Die Schweiz unterzeichnet Migrationsabkommen mit Guinea

Medienmitteilungen, EJPD, 14.10.2011

Bern. Die Schweiz und die Republik Guinea haben heute in Conakry ein Abkommen über die Zusammenarbeit im Migrationsbereich abgeschlossen. Das Abkommen wurde von Bundesrätin Simonetta Sommaruga und vom guineischen Minister für auswärtige Angelegenheiten Edouard Gnakoye Lama unterzeichnet. Diese neue Art von Abkommen behandelt Migration in einem umfassenderen Sinn, denn es schliesst auch die Wiedereingliederungshilfe und die Zusammenarbeit im Kampf gegen den Menschenschmuggel mit ein. Es handelt sich um eines der ersten Rückübernahmeabkommen mit einem afrikanischen Staat.

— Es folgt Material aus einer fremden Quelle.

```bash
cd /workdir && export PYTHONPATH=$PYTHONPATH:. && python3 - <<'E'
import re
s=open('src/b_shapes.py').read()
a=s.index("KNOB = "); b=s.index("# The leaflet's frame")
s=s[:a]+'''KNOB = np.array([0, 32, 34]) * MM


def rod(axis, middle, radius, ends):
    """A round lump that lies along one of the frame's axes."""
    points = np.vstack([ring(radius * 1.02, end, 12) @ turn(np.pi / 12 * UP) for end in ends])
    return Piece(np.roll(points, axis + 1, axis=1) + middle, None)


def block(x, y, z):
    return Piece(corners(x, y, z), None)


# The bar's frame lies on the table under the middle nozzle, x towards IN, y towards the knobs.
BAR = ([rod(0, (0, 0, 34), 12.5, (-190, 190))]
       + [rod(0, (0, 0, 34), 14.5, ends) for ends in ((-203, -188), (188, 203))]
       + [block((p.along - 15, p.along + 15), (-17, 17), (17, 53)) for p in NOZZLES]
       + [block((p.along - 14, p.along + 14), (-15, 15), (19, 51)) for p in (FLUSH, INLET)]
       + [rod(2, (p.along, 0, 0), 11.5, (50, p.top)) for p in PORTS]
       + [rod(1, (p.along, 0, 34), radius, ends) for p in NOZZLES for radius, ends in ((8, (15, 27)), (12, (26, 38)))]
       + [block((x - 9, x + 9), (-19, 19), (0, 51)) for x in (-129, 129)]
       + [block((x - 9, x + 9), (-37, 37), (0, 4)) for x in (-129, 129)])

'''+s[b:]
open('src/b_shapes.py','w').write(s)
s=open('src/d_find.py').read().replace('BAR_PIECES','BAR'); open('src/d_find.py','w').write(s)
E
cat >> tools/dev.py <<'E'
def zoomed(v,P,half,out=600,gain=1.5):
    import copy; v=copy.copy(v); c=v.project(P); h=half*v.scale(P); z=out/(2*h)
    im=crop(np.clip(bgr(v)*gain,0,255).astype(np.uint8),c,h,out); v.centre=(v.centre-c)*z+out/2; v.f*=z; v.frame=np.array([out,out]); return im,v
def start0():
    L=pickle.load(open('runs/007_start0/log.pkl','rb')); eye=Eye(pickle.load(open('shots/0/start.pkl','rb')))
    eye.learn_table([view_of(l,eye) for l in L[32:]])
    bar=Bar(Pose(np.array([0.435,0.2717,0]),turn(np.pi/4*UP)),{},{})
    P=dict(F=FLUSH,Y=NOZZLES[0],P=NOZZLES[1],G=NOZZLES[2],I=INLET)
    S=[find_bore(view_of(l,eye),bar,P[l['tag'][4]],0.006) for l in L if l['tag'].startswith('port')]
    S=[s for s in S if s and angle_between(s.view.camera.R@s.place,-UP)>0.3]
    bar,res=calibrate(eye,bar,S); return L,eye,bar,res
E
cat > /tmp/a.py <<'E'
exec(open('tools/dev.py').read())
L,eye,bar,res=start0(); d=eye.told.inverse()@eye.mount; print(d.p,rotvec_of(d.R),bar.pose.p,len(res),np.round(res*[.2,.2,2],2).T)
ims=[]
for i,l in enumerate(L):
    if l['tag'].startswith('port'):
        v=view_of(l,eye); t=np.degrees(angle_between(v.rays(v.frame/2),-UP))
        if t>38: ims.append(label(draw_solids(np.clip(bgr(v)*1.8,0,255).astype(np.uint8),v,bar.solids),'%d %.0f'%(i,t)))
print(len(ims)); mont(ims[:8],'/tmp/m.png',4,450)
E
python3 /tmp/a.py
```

Das Abkommen über die Zusammenarbeit im Migrationsbereich unterstützt und fördert die freiwillige Rückkehr. Zudem verpflichtet sich Guinea, die eigenen Staatsbürger auf seinem Gebiet wieder aufzunehmen, die in der Schweiz kein Aufenthaltsrecht mehr haben. Das Abkommen sieht weiter die Unterstützung der Wiedereingliederung im Herkunftsland und einen Migrationsdialog vor. Beide Länder wollen auch im Kampf gegen Menschenschmuggel und Menschenhandel zusammenarbeiten. Vorgesehen sind namentlich Sensibilisierungskampagnen über die Risiken der illegalen Migration und Ausbildungskurse für das konsularische Personal.

Ein neuartiges Abkommen

Mit der Unterzeichnung des Abkommens setzt Bundesrätin Simonetta Sommaruga ihre Anstrengungen zur Stärkung der internationalen Migrationszusammenarbeit fort. Das mit Guinea abgeschlossene Abkommen stellt eine Weiterentwicklung der klassischen Rückübernahmeabkommen dar. Es gründet auf einer partnerschaftlichen Zusammenarbeit und berücksichtigt die Anliegen beider Vertragsparteien, was insbesondere der Umsetzung der Rückübernahme dienlich ist. Das Abkommen mit Guinea soll als Vorbild für weitere Migrationsabkommen mit andern Ländern dienen. Die Schweiz hat bisher 47 Rückführungsabkommen verschiedener Art mit insgesamt 50 Staaten abgeschlossen. Ziel dieser Abkommen ist es, namentlich die Rückkehr derjenigen Personen zu erleichtern, die in der Schweiz kein Asyl erhalten haben. Während ihrem Aufenthalt in Conakry trifft Bundesrätin Simonetta Sommaruga auch Personen, die in Guinea dank der Rückkehrhilfe der Schweiz eine wirtschaftliche Tätigkeit in Angriff genommen haben.

Im Rahmen der Arbeitsreise nach Guinea sind zudem Gespräche mit mehreren Ministern sowie dem Staatspräsidenten von Guinea, Alpha Condé, vorgesehen.